There is a significant linear relationship between workload and VO2 during endurance exercise with an ergometer, as well as the sEMG integral values of the quadriceps muscle [23]. Action potentials during muscle contraction appear when exercise is performed via excitation-contraction coupling [33]. Therefore, the sEMG signal rose and fell immediately when the exercise was ongoing or stopped (Figure 4). However, the increase in VO2 delayed as compared to the sEMG signal, and even after the exercise was stopped, the VO2 was still higher than the resting value (Figure 4). It would be appropriate to monitor the VO2 during the whole period or day. However, measuring VO2 daily using a mask and a device has many barriers. Furthermore, if we included the summation of VO2 during the 40-min recovery, the correlation did not improve in the present study. Therefore, oxygen deficit may not be related to physical activity measured by sEMG but to energy expenditure. It can be inferred that sEMG is possibly superior to VO2 from the point of assessing effects of exercise therapy, although it involves stress due to fatigue.

5. Limitations

Our study has several limitations. First, the present study was conducted among healthy and relatively young persons. For greater versatility, individuals with relatively different body weights and patients with hemiplegia and gait disturbance should be included in the future study. Second, our findings suggested sex differences in muscle fatigue [34]. The endurance time of a fatiguing contraction with the elbow flexor muscles was less in women than in men, and the difference was related to the absolute contraction intensity [35]. The sex difference in endurance performance of isometric trunk extension was mediated by the muscle mass and strength hypothesis [36]. Third, it will be necessary to verify the measurements of quadriceps muscles other than the vastus medialis muscle. In addition, the physical activities of the upper limbs could not be detected as the electrodes were placed on the thigh.

6. Perspectives

The sEMG signal on the agonist muscle can quantify physical activities during exercise therapy, even for patients with lower activity regardless of their posture: standing, sitting, or lying on the bed. The agonist muscle is VML in ambulatory persons, but can be the deltoid or trapezius muscles in persons with spinal cord injuries.

7. Conclusions

An increase in the sEMG signal of the VML was positively correlated with VO2 during lower leg exercises, regardless of cycling exercise and treadmill walking. Furthermore, the cumulative sEMG signal of the vastus medialis was related with the cumulative VO2 in ambulatory persons during a combined exercise of lower-limb ergometer, treadmill walking, and squatting. The sEMG signal is a potential index for evaluating the amount of physical activity in exercise therapy.

Acknowledgments

The authors thank the medical staff at the Wakayama Medical University Hospital for their assistance.

Financial Disclosure

WHO Kobe Centre‘s Budget (ERC.0002978) in 2018 "Project title: Development of new assistive technologies to enhance quality of life of older people (PI: Prof.
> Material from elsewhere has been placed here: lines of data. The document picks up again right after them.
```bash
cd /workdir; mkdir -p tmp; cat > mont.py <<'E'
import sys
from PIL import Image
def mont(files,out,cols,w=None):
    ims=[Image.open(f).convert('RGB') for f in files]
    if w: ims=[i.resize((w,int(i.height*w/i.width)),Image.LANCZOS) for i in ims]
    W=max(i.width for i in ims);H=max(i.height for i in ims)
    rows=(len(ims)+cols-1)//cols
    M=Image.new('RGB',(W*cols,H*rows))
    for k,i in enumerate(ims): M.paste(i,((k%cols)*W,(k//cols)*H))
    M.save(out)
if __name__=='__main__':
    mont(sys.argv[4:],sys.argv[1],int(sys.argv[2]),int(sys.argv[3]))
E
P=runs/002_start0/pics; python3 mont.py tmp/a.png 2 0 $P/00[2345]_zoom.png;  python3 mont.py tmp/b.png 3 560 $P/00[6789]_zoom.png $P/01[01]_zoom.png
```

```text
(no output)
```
Fumihiro Tajima)"

Competing Interests

The authors have declared that no competing interests exist

Data Availability

The datasets used and/or analyzed during the current study are available from the corresponding author on reasonable request.

Author Contributions

The study was designed by YK, FT, and YN. The measurements were performed by TT, CW, MK, YF, KK, and YiK. The collected data were analyzed by TT, CW, YF, and YiK. This manuscript was drafted by TT, CW, YF, and YiK. All authors have approved the final manuscript submitted for publication and agree to be accountable for all work and interpretations and revised the manuscript.